I have been thinking about getting an electric car for a while, and a couple of months ago I visited a car dealer with a good selection of them, but found them rather dull. They also had a BMW I3 on display, I looked at the price and decided that it was not for me either.

Since then I have been reading up on the I3 and watching the local prices, and I have almost convinced myself that I want one. I should remind you that at present I am living in New Zealand, and the used car market here has a different dynamic to that in the UK. In the electric vehicle market, 90% of sales are used imports from Japan (typically 3 to 8 year old), 5% are used imports from the UK (benefitting from UK grant and VAT loopholes), and about 5% have been sold through the official NZ dealer networks.

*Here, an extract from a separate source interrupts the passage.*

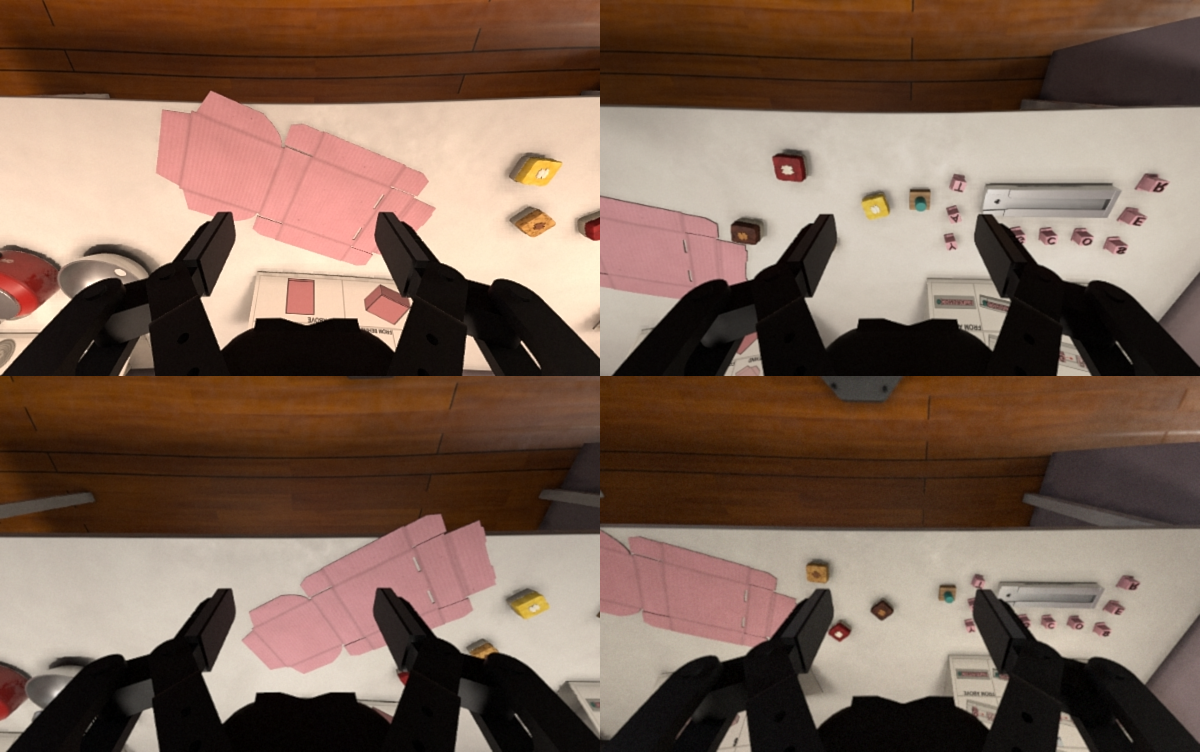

Of the electric cars currently available, 95% are Japanese import Leafs, I visited one dealer who had 50 of them on his forecourt with a couple of other Japanese models and a solitary I3.

Having decided to find an I3, the next challenge is to choose a target specification. There are dozens of combinations of optional extras (many originally very expensive), not to mention exterior and interior colour schemes, battery capacity and of course the fitment of the optional REX range extender engine. Added to all of those, there is the complication that Japanese market cars have Chademo DC charging sockets and Type 1 (not CCS) AC sockets with a maximum charge rate of 7kW. European cars have type 2 CCS with AC charging up to 11kW.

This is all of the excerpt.